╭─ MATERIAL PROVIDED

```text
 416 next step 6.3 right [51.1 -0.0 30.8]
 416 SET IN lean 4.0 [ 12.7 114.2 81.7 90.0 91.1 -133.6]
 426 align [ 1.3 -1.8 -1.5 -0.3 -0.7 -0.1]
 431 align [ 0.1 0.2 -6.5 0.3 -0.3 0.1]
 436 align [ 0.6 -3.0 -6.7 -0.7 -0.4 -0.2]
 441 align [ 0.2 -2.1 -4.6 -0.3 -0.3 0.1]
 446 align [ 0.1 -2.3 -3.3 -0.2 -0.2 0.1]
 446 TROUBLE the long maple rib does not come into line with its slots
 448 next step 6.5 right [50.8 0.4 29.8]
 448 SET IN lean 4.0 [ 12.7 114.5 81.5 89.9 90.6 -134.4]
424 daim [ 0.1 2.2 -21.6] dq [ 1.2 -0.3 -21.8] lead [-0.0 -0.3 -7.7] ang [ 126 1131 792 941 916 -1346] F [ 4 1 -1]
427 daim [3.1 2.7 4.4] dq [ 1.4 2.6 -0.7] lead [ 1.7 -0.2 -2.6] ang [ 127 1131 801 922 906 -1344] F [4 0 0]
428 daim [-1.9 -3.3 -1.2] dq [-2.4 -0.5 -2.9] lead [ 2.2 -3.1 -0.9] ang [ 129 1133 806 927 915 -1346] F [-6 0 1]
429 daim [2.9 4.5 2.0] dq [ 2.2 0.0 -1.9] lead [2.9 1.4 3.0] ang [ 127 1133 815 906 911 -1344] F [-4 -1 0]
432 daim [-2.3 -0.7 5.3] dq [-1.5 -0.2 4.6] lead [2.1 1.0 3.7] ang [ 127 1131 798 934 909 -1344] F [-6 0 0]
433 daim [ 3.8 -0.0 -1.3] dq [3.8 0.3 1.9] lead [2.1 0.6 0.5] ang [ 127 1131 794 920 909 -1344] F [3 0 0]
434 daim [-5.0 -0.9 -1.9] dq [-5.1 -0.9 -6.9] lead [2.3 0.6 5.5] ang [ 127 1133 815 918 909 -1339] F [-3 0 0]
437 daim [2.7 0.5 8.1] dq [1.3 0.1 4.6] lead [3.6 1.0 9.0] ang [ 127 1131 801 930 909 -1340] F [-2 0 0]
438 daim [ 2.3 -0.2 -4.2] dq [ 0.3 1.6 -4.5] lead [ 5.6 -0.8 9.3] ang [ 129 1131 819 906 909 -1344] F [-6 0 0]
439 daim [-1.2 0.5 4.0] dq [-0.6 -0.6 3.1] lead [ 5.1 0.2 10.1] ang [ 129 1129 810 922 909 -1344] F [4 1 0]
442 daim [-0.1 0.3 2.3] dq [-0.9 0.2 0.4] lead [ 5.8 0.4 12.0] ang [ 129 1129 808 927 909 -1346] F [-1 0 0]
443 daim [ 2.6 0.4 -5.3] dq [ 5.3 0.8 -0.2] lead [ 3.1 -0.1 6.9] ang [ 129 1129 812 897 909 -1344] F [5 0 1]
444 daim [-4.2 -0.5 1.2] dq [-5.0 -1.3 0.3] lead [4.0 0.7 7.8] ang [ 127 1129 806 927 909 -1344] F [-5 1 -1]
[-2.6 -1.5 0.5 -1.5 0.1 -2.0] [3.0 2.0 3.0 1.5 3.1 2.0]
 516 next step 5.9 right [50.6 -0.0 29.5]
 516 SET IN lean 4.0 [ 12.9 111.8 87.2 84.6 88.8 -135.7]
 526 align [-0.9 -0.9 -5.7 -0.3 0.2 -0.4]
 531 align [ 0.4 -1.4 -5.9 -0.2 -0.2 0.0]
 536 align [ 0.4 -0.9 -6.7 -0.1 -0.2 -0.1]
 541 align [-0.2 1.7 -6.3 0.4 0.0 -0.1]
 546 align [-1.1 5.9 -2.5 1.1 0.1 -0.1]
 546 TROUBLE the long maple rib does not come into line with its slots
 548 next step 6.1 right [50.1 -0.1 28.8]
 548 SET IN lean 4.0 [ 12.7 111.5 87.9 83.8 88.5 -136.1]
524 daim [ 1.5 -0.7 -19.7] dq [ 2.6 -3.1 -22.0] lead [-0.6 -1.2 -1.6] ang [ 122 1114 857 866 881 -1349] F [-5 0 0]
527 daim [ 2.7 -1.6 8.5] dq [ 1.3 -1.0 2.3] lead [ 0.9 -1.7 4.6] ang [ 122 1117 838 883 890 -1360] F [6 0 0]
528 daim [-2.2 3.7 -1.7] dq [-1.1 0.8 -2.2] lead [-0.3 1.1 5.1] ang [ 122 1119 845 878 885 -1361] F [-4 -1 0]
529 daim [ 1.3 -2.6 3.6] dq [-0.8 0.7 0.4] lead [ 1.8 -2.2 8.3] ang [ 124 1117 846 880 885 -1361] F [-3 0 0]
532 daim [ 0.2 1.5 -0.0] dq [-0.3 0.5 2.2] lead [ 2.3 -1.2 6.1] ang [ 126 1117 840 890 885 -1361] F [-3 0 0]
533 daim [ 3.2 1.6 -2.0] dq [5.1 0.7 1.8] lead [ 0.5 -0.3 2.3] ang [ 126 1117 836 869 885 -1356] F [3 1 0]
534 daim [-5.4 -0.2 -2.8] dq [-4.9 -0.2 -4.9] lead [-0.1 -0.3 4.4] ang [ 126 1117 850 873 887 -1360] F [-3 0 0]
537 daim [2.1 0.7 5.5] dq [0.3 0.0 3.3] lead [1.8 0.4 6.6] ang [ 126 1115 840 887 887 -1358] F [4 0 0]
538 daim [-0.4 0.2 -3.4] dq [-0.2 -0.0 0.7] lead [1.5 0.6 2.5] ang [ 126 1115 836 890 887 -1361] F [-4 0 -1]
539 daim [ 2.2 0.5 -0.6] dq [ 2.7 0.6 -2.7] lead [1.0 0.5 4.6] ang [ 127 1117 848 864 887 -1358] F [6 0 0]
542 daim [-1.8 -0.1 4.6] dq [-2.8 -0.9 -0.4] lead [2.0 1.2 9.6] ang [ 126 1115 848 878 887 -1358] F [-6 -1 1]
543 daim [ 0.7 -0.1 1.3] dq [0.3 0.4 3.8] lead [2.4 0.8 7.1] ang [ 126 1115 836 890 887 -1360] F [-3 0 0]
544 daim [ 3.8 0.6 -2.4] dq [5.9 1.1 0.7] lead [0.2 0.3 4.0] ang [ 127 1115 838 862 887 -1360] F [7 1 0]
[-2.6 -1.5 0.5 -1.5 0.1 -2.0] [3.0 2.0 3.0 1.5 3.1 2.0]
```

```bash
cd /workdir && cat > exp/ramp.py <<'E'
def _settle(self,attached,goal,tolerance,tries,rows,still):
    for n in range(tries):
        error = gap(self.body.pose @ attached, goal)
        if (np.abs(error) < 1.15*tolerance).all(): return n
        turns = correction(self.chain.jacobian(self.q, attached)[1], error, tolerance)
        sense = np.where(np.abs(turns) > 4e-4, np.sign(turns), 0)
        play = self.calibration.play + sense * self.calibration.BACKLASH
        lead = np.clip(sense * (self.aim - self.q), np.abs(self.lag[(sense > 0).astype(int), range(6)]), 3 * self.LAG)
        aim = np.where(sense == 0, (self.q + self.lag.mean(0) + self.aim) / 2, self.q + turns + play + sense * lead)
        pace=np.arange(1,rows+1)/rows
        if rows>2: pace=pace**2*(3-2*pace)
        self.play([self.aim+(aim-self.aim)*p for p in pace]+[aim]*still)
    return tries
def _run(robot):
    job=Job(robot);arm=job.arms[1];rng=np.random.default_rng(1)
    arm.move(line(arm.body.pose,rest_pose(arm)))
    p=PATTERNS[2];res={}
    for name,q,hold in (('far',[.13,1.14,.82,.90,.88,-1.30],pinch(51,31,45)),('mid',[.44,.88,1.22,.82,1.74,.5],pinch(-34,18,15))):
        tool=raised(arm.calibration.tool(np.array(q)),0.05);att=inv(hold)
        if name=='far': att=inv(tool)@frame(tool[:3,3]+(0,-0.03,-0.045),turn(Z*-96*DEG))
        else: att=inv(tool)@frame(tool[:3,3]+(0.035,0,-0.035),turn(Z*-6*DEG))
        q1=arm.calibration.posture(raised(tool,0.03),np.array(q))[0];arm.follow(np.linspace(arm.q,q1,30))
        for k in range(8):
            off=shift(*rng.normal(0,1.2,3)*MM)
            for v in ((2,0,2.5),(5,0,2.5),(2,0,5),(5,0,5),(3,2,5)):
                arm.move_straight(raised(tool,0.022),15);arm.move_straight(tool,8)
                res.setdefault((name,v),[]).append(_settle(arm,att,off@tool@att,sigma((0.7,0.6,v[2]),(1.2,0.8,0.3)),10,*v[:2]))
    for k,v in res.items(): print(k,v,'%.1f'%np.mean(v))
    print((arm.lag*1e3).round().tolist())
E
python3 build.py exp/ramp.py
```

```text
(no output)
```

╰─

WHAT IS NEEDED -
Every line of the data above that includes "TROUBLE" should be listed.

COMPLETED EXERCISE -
 446 TROUBLE the long maple rib does not come into line with its slots
 546 TROUBLE the long maple rib does not come into line with its slots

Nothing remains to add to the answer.